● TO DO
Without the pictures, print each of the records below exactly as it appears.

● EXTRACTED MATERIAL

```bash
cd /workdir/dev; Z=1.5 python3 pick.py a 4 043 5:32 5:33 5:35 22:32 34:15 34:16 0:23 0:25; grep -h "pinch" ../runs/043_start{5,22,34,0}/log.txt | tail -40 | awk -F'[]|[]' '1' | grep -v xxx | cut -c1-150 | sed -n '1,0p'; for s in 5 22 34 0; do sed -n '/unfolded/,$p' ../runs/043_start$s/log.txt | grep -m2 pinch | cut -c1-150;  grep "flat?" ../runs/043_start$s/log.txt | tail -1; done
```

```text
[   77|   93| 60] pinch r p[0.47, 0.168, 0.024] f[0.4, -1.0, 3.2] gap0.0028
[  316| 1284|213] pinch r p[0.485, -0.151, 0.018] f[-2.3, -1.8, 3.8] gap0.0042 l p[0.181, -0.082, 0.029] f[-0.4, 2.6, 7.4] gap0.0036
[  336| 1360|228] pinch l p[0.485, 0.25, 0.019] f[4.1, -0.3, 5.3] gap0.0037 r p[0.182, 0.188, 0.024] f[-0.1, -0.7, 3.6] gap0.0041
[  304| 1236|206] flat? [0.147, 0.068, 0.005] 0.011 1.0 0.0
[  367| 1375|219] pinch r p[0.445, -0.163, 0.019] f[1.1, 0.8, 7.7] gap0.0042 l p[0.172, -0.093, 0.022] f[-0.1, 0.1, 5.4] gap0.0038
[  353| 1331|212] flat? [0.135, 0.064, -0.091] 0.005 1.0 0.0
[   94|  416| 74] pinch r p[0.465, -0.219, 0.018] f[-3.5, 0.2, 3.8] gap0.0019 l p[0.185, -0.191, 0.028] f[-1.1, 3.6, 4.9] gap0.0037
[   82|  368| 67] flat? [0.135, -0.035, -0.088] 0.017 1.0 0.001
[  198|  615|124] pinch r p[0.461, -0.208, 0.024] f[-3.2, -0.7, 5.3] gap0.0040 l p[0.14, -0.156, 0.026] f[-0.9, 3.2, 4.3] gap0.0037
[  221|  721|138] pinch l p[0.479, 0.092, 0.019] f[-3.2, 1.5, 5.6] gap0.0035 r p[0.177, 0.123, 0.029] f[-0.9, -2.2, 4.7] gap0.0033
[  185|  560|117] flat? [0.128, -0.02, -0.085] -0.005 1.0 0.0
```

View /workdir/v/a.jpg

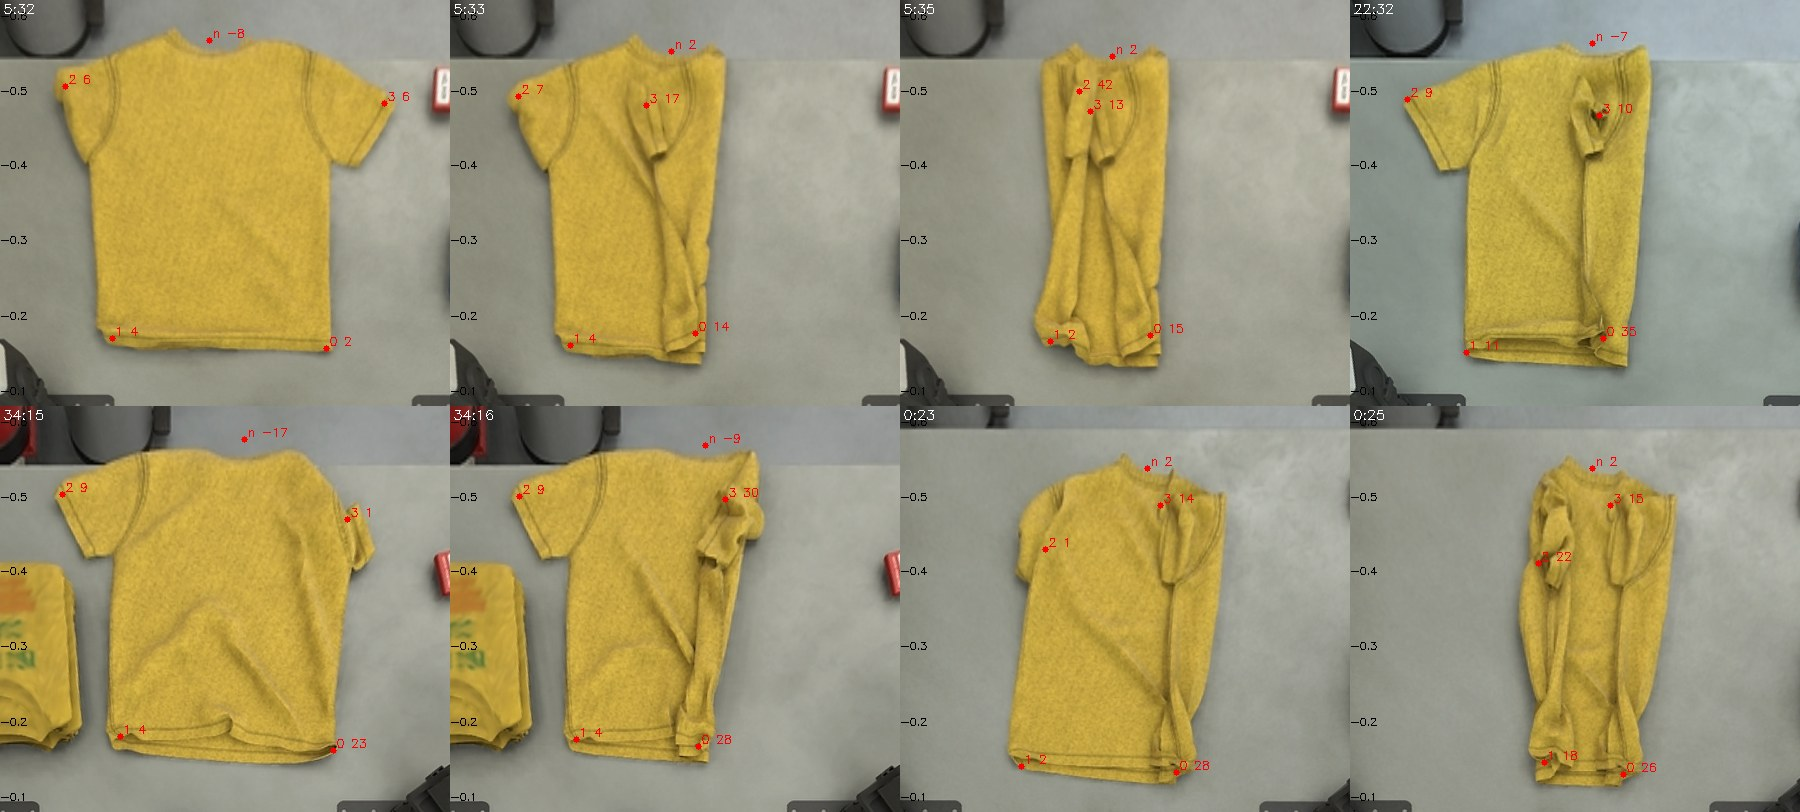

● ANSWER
```bash
cd /workdir/dev; Z=1.5 python3 pick.py a 4 043 5:32 5:33 5:35 22:32 34:15 34:16 0:23 0:25; grep -h "pinch" ../runs/043_start{5,22,34,0}/log.txt | tail -40 | awk -F'[]|[]' '1' | grep -v xxx | cut -c1-150 | sed -n '1,0p'; for s in 5 22 34 0; do sed -n '/unfolded/,$p' ../runs/043_start$s/log.txt | grep -m2 pinch | cut -c1-150;  grep "flat?" ../runs/043_start$s/log.txt | tail -1; done
```

```text
[   77|   93| 60] pinch r p[0.47, 0.168, 0.024] f[0.4, -1.0, 3.2] gap0.0028
[  316| 1284|213] pinch r p[0.485, -0.151, 0.018] f[-2.3, -1.8, 3.8] gap0.0042 l p[0.181, -0.082, 0.029] f[-0.4, 2.6, 7.4] gap0.0036
[  336| 1360|228] pinch l p[0.485, 0.25, 0.019] f[4.1, -0.3, 5.3] gap0.0037 r p[0.182, 0.188, 0.024] f[-0.1, -0.7, 3.6] gap0.0041
[  304| 1236|206] flat? [0.147, 0.068, 0.005] 0.011 1.0 0.0
[  367| 1375|219] pinch r p[0.445, -0.163, 0.019] f[1.1, 0.8, 7.7] gap0.0042 l p[0.172, -0.093, 0.022] f[-0.1, 0.1, 5.4] gap0.0038
[  353| 1331|212] flat? [0.135, 0.064, -0.091] 0.005 1.0 0.0
[   94|  416| 74] pinch r p[0.465, -0.219, 0.018] f[-3.5, 0.2, 3.8] gap0.0019 l p[0.185, -0.191, 0.028] f[-1.1, 3.6, 4.9] gap0.0037
[   82|  368| 67] flat? [0.135, -0.035, -0.088] 0.017 1.0 0.001
[  198|  615|124] pinch r p[0.461, -0.208, 0.024] f[-3.2, -0.7, 5.3] gap0.0040 l p[0.14, -0.156, 0.026] f[-0.9, 3.2, 4.3] gap0.0037
[  221|  721|138] pinch l p[0.479, 0.092, 0.019] f[-3.2, 1.5, 5.6] gap0.0035 r p[0.177, 0.123, 0.029] f[-0.9, -2.2, 4.7] gap0.0033
[  185|  560|117] flat? [0.128, -0.02, -0.085] -0.005 1.0 0.0
```

View /workdir/v/a.jpg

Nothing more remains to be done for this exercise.